Голос прогрохотал с набегающих туч.
— Джонни Миракл! — вновь прокатилось раскатом грома между деревьями, тянущимися к лунному сиянию.
Джонни Миракл стоял, дрожа, на Уотер-стрит, рядом с чайной «Синяя собака». Голос звучал и снаружи, и внутри его. Он грохотал громче любого прибоя, какой ему доводилось слышать.
— Что? — спросил он, задирая голову к небу. — Что?
Небо поглощало все звуки, вылетающие из его рта, пока его голос не сделался похожим на блеянье ягненка. Он оглянулся на проходившую мимо женщину с коляской, на пожилую даму, которая наблюдала за ним из-за рекламного щита конторы «Недвижимость Харпера». А, так они просто призраки! Уже поздно, никто не наблюдает за ним, на улице никого нет, но во всполохах молний он видел их, людей, стоящих там с разинутыми ртами… Он заморгал, и они исчезли, эти наблюдатели, соглядатаи тех…

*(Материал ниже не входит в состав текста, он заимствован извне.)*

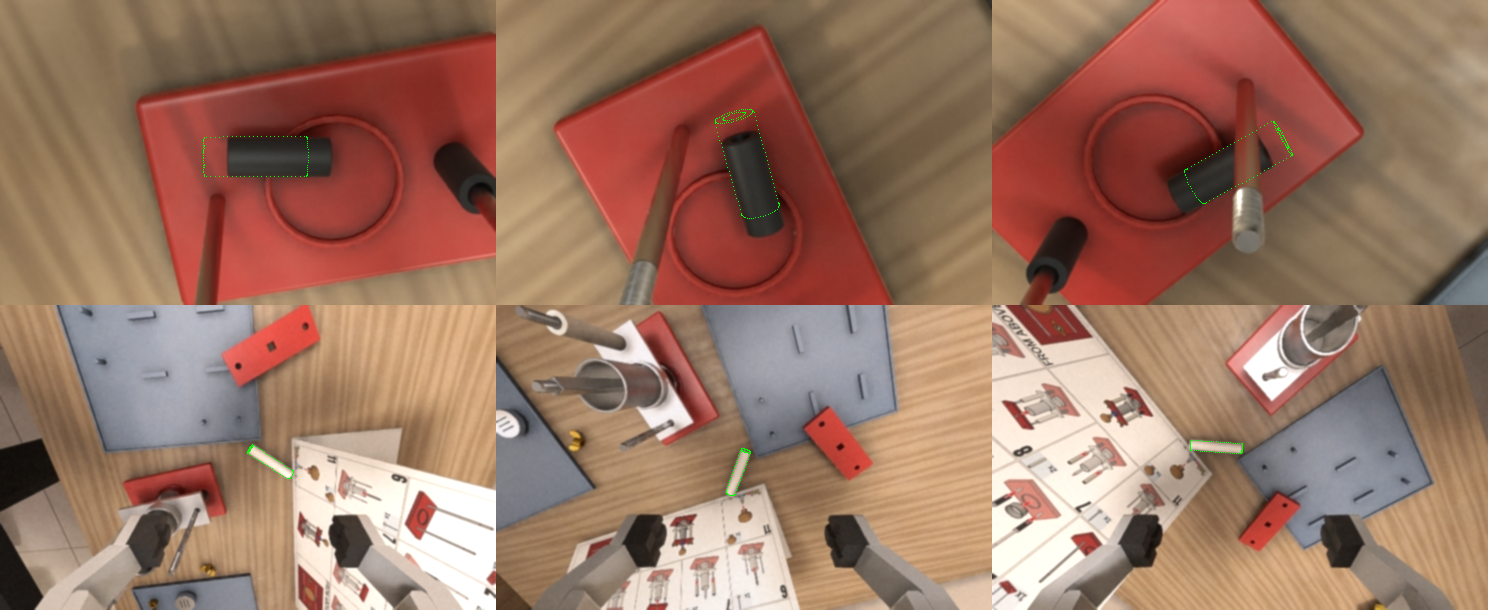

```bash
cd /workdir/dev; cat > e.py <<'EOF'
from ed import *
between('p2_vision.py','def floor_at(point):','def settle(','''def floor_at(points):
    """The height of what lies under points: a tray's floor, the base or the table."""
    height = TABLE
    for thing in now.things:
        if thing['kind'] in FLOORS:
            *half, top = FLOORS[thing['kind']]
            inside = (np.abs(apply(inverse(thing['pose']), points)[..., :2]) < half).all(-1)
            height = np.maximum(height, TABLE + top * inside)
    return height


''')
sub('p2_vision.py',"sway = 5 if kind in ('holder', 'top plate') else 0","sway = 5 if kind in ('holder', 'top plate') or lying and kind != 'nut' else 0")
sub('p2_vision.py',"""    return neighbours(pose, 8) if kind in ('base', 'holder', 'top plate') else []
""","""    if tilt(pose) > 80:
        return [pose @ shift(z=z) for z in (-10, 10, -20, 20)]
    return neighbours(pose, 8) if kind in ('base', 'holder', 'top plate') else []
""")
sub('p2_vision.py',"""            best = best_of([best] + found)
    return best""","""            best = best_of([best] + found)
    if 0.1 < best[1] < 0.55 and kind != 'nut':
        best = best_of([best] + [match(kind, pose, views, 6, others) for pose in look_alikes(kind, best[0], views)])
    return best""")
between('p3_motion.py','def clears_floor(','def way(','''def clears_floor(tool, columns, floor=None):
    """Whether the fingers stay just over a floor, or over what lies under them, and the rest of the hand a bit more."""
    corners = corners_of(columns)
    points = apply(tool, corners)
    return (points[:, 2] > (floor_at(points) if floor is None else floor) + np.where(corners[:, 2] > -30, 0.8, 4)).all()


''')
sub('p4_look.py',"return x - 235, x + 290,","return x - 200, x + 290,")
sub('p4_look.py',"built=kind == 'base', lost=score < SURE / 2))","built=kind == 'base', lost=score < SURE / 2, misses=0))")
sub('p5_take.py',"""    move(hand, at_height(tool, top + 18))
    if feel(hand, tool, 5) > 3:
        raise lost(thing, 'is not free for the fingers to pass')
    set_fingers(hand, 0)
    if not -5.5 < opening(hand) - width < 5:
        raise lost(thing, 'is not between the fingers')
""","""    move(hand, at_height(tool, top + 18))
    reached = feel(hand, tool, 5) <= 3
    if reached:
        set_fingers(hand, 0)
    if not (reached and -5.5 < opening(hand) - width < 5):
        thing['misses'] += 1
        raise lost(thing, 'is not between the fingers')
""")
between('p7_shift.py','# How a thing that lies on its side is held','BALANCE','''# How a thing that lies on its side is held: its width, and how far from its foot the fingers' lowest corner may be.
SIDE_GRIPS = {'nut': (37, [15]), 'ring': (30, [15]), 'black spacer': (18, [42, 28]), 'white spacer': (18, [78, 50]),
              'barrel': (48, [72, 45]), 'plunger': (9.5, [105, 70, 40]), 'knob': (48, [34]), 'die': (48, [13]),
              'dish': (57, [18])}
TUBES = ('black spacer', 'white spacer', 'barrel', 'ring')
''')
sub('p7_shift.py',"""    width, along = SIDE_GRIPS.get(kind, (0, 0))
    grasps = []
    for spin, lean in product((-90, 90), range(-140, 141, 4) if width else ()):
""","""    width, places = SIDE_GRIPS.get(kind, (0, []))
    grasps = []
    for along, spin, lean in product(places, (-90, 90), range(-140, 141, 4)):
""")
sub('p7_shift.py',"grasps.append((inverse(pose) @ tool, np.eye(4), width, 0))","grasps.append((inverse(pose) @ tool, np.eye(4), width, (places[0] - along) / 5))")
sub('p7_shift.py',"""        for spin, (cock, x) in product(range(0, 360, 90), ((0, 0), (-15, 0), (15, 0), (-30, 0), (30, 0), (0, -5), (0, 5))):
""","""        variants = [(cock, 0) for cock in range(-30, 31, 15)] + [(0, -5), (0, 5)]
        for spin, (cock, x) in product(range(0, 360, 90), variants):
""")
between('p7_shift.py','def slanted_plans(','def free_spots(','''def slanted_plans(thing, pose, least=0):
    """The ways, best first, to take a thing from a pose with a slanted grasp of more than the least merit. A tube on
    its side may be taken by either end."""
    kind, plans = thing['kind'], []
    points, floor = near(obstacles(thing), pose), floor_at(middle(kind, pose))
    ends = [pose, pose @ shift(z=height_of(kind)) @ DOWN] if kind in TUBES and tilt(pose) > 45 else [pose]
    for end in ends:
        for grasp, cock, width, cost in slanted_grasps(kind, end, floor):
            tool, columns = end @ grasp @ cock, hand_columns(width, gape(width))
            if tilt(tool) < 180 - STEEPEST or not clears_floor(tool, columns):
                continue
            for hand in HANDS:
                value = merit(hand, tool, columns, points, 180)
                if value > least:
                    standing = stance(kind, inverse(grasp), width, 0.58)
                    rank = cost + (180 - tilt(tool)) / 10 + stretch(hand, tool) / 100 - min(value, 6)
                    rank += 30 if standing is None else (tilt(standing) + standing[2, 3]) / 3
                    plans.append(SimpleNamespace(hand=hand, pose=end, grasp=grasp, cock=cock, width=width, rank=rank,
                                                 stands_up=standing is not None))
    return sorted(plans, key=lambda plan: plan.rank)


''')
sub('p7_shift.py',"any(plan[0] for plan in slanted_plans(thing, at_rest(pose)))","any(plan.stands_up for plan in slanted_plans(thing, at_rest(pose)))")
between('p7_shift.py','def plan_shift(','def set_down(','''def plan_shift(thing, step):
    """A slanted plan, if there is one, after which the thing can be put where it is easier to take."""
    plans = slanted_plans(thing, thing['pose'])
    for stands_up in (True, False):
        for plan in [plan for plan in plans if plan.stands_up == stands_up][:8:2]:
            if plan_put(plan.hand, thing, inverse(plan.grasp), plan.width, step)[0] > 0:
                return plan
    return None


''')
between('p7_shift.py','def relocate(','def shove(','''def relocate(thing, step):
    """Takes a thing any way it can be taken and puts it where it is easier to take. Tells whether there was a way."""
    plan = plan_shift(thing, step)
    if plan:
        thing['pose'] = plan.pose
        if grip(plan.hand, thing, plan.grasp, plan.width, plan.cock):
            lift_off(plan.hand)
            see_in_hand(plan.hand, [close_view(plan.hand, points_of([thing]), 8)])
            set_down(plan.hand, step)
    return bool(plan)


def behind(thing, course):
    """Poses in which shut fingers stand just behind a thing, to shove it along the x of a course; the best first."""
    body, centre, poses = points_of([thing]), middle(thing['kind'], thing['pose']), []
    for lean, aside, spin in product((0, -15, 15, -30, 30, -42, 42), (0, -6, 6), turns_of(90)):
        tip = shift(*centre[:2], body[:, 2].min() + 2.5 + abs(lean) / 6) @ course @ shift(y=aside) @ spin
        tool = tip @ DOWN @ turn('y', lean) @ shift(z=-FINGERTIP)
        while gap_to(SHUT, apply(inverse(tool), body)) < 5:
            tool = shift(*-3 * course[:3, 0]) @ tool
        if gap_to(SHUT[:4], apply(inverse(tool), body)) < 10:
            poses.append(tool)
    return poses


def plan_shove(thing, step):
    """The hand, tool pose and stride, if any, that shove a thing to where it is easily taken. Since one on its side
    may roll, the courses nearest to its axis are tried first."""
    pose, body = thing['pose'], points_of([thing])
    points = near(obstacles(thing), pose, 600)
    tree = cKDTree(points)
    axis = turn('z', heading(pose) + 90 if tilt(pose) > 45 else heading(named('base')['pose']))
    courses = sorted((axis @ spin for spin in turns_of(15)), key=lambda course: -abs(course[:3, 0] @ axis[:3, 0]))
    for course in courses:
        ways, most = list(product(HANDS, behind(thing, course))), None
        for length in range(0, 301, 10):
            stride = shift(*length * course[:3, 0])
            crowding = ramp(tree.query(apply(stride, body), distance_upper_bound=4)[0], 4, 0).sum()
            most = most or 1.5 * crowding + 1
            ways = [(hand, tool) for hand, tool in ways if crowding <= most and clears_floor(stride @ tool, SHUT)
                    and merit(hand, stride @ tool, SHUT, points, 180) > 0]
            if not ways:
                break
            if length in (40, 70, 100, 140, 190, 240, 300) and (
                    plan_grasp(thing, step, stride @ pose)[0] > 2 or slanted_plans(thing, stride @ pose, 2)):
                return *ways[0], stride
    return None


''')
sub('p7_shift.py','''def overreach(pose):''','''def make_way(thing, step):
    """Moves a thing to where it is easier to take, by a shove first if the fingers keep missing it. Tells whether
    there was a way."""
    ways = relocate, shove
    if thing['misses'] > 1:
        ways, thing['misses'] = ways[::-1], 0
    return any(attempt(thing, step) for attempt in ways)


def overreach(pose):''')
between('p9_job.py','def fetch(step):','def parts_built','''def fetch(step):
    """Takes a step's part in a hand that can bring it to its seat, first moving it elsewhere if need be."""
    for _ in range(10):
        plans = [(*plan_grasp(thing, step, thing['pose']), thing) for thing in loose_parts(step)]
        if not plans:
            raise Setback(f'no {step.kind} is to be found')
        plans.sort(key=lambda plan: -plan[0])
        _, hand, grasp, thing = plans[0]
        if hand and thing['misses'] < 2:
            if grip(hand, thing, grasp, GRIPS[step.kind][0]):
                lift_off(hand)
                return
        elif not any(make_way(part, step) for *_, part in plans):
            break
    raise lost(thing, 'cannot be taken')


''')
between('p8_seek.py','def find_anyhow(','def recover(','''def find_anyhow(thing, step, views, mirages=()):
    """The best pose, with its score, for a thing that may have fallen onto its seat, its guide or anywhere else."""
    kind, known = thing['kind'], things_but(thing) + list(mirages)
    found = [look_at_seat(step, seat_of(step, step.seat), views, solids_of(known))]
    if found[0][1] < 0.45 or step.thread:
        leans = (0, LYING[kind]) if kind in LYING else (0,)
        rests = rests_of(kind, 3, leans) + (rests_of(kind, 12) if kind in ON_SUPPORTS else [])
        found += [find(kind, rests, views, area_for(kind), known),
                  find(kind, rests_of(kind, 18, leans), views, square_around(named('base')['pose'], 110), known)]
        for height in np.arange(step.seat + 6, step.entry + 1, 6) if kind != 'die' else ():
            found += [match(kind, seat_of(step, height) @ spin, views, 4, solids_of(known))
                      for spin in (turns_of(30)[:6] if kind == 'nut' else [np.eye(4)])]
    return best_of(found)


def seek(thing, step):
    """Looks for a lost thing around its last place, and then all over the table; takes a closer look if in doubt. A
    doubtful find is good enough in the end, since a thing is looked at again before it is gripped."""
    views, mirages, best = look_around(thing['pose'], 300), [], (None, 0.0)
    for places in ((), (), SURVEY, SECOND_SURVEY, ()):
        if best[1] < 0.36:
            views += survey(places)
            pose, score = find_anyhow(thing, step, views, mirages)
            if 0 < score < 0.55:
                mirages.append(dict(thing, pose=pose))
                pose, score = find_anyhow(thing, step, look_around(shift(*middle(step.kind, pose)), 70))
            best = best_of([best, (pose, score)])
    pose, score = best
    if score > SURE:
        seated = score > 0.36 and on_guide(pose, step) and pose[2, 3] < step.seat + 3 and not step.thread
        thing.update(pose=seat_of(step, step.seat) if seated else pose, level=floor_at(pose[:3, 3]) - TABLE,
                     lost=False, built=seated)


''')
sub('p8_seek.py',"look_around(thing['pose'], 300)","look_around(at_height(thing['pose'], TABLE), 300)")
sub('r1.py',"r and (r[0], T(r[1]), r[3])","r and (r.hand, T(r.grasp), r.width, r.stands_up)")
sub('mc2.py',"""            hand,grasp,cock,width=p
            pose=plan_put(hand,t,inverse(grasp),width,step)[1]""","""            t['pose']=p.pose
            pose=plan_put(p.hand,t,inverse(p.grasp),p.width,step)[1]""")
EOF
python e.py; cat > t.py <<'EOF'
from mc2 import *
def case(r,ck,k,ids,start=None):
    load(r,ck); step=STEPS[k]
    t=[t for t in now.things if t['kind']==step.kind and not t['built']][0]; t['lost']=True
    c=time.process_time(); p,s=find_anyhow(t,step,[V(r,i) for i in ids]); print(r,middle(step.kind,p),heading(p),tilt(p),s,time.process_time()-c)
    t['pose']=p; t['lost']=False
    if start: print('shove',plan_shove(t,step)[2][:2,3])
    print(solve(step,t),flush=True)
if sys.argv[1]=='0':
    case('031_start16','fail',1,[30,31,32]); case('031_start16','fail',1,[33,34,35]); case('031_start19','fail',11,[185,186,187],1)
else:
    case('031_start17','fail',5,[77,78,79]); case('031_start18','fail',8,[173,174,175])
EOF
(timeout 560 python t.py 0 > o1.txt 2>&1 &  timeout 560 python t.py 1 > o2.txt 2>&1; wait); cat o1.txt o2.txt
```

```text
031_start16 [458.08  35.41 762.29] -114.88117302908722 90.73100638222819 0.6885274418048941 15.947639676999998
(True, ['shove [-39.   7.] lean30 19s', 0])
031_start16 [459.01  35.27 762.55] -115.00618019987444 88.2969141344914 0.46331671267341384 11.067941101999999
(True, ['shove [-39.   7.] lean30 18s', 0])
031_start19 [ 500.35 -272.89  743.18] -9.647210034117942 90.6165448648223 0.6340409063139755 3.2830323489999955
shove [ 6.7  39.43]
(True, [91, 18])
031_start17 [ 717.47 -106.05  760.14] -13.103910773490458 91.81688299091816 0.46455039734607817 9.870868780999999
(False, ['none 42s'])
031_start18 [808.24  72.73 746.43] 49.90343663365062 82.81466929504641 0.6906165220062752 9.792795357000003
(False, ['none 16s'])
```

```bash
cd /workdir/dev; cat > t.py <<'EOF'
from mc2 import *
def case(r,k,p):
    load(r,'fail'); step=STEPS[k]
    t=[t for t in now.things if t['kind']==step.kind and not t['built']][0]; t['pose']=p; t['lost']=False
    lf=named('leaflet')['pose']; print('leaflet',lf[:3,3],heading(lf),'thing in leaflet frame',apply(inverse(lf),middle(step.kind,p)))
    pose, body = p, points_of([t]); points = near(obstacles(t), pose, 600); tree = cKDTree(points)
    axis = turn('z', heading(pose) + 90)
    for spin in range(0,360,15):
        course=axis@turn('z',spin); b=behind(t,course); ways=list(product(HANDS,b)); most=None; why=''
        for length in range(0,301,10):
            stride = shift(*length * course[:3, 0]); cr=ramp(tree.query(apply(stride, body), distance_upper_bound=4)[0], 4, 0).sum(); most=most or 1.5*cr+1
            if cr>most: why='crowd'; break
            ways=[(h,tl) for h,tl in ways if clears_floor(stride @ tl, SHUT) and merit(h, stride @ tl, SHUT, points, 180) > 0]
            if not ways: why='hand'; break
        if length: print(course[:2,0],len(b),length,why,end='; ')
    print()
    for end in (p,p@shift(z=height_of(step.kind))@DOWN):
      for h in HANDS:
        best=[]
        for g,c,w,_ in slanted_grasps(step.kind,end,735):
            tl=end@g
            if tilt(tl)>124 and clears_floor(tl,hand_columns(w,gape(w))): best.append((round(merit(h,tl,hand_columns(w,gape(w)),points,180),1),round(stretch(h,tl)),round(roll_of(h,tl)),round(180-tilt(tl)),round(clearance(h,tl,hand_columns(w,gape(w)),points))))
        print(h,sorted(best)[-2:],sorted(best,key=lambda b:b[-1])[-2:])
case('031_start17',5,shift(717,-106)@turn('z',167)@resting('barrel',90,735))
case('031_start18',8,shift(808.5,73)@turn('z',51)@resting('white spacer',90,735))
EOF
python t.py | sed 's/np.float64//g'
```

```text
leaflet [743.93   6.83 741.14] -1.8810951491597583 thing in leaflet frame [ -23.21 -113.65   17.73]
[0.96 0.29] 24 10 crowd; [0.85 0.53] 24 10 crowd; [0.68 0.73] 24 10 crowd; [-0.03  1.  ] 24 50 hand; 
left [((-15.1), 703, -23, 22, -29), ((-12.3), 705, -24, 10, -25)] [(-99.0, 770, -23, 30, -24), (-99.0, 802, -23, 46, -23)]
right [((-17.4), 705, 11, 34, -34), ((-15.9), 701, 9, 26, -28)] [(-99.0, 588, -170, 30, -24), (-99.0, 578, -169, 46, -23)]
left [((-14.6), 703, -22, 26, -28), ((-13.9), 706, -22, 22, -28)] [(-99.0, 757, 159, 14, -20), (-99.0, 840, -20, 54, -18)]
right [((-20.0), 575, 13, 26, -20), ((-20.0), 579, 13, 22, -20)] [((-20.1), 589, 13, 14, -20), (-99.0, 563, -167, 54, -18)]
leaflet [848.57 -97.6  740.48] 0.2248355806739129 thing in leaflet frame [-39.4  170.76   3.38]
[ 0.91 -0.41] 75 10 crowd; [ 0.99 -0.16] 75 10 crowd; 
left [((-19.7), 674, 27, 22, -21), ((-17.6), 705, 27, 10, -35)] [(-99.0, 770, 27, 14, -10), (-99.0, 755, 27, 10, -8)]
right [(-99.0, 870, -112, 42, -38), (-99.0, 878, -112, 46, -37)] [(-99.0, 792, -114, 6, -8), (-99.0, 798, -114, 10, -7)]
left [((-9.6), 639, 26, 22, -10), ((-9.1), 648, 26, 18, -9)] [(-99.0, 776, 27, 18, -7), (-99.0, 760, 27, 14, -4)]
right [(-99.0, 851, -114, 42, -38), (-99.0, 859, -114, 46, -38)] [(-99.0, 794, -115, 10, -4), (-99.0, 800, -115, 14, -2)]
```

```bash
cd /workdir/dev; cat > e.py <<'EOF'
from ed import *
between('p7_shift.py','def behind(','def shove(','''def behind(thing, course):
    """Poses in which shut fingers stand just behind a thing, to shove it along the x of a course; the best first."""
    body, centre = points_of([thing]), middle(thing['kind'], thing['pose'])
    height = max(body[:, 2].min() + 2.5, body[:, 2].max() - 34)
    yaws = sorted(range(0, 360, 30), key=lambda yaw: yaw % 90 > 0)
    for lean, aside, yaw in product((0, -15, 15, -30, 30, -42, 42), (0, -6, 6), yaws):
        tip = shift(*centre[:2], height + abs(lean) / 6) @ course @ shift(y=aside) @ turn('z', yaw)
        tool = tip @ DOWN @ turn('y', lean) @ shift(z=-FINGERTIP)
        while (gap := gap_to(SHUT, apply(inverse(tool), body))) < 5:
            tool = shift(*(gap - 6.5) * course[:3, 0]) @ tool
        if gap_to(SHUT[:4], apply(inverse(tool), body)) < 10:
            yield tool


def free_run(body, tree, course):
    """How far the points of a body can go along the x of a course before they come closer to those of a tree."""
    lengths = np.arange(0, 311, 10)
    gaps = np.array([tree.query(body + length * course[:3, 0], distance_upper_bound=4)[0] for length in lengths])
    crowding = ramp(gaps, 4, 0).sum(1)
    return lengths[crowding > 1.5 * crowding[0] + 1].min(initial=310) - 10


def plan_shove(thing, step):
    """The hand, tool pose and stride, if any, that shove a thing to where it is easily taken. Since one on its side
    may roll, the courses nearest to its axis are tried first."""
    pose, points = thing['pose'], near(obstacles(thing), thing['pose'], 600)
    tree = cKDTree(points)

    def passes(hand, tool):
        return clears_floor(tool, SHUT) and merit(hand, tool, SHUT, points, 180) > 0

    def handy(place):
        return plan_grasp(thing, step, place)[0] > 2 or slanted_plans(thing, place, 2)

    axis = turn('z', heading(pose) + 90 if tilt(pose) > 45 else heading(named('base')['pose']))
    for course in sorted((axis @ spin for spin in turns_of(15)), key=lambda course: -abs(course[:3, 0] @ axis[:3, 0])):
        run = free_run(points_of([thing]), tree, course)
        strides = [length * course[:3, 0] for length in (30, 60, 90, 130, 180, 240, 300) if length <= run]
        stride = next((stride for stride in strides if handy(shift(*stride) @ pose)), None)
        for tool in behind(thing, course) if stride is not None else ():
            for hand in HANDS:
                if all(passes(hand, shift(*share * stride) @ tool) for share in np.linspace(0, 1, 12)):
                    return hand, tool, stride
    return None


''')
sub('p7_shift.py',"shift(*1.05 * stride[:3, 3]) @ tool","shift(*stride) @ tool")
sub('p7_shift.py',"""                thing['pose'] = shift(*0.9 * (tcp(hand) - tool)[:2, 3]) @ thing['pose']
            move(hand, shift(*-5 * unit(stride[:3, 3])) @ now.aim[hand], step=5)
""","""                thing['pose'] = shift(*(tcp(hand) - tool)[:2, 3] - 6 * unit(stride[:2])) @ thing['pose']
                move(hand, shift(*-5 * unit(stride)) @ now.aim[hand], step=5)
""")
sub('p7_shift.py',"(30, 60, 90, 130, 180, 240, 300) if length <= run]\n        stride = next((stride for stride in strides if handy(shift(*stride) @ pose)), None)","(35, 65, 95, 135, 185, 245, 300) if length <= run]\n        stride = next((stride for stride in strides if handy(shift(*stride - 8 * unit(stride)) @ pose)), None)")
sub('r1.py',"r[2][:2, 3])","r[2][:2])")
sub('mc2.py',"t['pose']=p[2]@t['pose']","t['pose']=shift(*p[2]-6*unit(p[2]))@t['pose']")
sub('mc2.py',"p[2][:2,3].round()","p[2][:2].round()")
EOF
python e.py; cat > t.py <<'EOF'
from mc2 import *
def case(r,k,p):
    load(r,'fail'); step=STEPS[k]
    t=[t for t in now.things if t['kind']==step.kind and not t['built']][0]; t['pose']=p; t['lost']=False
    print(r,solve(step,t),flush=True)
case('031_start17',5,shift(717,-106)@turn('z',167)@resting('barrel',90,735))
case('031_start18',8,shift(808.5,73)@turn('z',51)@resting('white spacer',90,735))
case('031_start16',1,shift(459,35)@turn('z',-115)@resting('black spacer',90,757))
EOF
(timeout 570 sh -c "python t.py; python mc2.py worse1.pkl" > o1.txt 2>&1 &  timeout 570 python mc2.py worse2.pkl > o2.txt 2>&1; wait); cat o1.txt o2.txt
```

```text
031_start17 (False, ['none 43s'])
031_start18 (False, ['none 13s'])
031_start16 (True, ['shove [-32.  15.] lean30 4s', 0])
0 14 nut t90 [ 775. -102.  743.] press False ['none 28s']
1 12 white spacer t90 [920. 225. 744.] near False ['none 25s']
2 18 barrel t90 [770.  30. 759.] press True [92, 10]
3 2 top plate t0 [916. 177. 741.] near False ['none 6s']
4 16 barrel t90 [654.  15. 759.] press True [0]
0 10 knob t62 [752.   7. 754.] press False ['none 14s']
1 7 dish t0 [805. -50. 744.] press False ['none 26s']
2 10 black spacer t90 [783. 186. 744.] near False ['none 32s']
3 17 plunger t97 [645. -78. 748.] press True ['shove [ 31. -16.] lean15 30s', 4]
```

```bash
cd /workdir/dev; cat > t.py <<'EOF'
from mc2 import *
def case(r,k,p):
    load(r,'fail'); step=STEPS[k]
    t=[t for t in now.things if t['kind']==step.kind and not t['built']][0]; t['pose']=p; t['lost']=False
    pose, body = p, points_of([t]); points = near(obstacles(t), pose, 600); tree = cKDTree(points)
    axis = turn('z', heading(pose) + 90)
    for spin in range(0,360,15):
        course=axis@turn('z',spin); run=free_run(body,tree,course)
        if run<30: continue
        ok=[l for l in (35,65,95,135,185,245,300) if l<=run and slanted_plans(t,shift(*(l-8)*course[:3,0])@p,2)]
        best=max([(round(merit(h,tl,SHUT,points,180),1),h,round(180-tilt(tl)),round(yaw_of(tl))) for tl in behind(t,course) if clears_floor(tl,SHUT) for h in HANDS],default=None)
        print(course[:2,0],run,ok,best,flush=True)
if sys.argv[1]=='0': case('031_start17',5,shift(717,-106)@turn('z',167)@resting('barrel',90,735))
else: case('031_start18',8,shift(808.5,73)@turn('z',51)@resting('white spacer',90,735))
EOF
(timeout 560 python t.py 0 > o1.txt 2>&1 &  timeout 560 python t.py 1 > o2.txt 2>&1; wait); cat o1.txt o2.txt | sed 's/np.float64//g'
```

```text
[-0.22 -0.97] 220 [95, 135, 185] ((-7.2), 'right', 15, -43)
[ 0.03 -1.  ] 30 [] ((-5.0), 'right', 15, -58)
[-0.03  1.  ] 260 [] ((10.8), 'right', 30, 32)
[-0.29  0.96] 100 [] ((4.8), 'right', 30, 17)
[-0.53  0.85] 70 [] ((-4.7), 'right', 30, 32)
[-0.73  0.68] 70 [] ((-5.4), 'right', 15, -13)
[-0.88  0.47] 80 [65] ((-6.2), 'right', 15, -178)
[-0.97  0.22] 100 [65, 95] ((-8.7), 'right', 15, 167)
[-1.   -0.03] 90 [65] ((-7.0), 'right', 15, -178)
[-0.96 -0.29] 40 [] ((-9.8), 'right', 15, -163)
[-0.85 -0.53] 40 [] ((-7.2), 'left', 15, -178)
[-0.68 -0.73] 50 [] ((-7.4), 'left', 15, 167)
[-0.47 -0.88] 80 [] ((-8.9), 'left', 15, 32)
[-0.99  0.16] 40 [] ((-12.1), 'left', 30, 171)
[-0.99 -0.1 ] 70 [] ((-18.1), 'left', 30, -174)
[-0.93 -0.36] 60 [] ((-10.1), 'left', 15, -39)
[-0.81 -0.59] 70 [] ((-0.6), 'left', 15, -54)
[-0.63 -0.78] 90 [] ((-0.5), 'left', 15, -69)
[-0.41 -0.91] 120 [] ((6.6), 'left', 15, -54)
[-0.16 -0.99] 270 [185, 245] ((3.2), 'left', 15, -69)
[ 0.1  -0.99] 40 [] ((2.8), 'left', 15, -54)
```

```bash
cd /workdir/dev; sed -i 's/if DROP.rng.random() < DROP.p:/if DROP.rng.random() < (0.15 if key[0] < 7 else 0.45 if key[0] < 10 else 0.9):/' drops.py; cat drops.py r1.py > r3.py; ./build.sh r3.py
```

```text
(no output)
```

Те были злыми, те были людьми, заставившими его сделать это. Джонни часто зажигал спички, чтобы прогнать их, поджигал кучи сухих листьев, поджигал урны с мусором, иногда обжигал себе пальцы. Огонь прогонял тех, огонь отпугивал тех. Он вечно набивал карманы и растоптанные башмаки коробками спичек, чтобы в случае необходимости разжечь огонь прямо перед носом у тех. Те настолько боялись огня, что временами это даже изумляло его. Бог говорил ему, огонь иногда очищает. Бог говорил, огонь побеждает тьму, а если кто-то и был темным, так это те.
Оставшись снова в од иночестве, в ночи, Джонни Миракл поднял к небу руки. Начали падать первые капли дождя. Он попытался зажечь несколько спичек, чтобы прогнать тьму, но дождь не позволил.
— Господи, Боже! — проблеял Джонни. — Что ты наделал?
И голос ответил ему, зашептал, защекотал ухо.
Этот голос всегда звучал внутри его.
Каждую ночь последние пятнадцать лет.
У него в голове образы всплывали и кружились, словно картинки в многоцветном калейдоскопе, накладывались друг на друга.